Bu cezalar, toplumda bir nebze olsun adaletin sağlandığı düşüncesi uyandırsa da, dava süreci burada bitmedi. Olayla bağlantılı olarak farklı düzeyde şüpheli konumunda olan 15 kişi hakkında da “Suçluyu kayırma” suçundan yeni bir dava açıldı.
Diyarbakır Cumhuriyet Başsavcılığı, cinayetle doğrudan ilişkili olmayan fakat suçu örtbas etmeye çalıştıkları iddia edilen 15 kişi hakkında da harekete geçti. Bu kapsamda; Birsen Güran, Fuat Güran, Maşallah Güran, Salim Güran’ın işçisi Mehmet Selim Atasoy, Mehmet Şevket Kaya ve Muhammed Kaya tutuklu; Şeyma Kaya, Hediye Güran, İbrahim Halil Güran, Barış Güran, Kurtuluş Güran ve Ömer Faruk Güran ise, tutuksuz yargılanmak üzere Diyarbakır 17. Asliye Ceza Mahkemesi’ne çıkarıldı.
Ayrıca, yaşları küçük olan tutuksuz şüpheliler M.G., İ.K. ve R.A. hakkında hazırlanan iddianame, Diyarbakır 2. Çocuk Mahkemesi tarafından kabul edildi. Süreç içerisinde bu iki dava dosyasının birleştirilmesiyle birlikte, toplamda 15 kişi “Suçluyu kayırma” suçlamasıyla hakim karşısına çıktı. Bu suça ilişkin olarak her bir sanık için 6 aydan 5 yıla kadar hapis cezası isteniyor.
Narin Güran’ın ölümü, Türkiye genelinde büyük yankı uyandırdı. Hem sosyal medyada hem de basında geniş yer bulan dava, çocuklara karşı işlenen suçların görünürlüğünü bir kez daha artırdı. Çocuk istismarı ve çocuk cinayetlerine karşı duyarlılığın yükseldiği bu dönemde, Diyarbakır’daki bu dava bir tür simgesel olay haline geldi.

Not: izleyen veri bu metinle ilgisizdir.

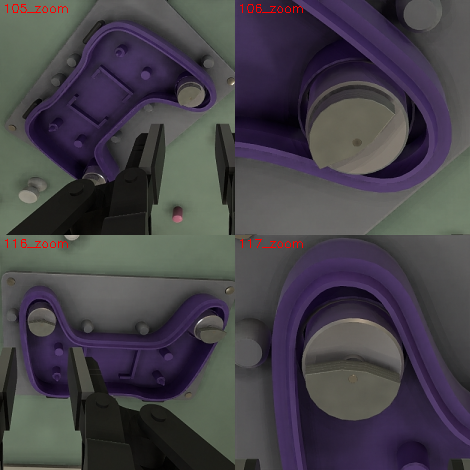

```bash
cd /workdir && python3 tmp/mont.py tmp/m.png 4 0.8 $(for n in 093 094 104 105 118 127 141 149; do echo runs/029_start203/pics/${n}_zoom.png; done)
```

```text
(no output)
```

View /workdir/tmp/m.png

Özellikle kamuoyunda, adaletin sadece cezai değil, aynı zamanda ahlaki bir sorumluluk olduğu fikri daha da güç kazandı. Aile içi şiddet, mahalle baskısı ve sessiz kalınan suçlara karşı devletin daha etkin politikalar üretmesi gerektiği konuşulmaya başlandı.
Davanın ilerleyen süreçlerinde hem asli faillerin cezasının infazı hem de suçluyu kayırmakla suçlanan kişilere yönelik kararların açıklanması bekleniyor. Mahkemelerden çıkacak sonuçlar, sadece bu olaya değil, benzer şekilde saklanmaya çalışılan veya üstü örtülen suçlara karşı da caydırıcı bir etki yaratma potansiyeline sahip.
Adaletin, sadece katillerin değil, onları koruyanların da peşine düştüğü bu davada verilen her karar, Narin Güran için gecikmiş ama önemli bir hakikat mücadelesi anlamına geliyor.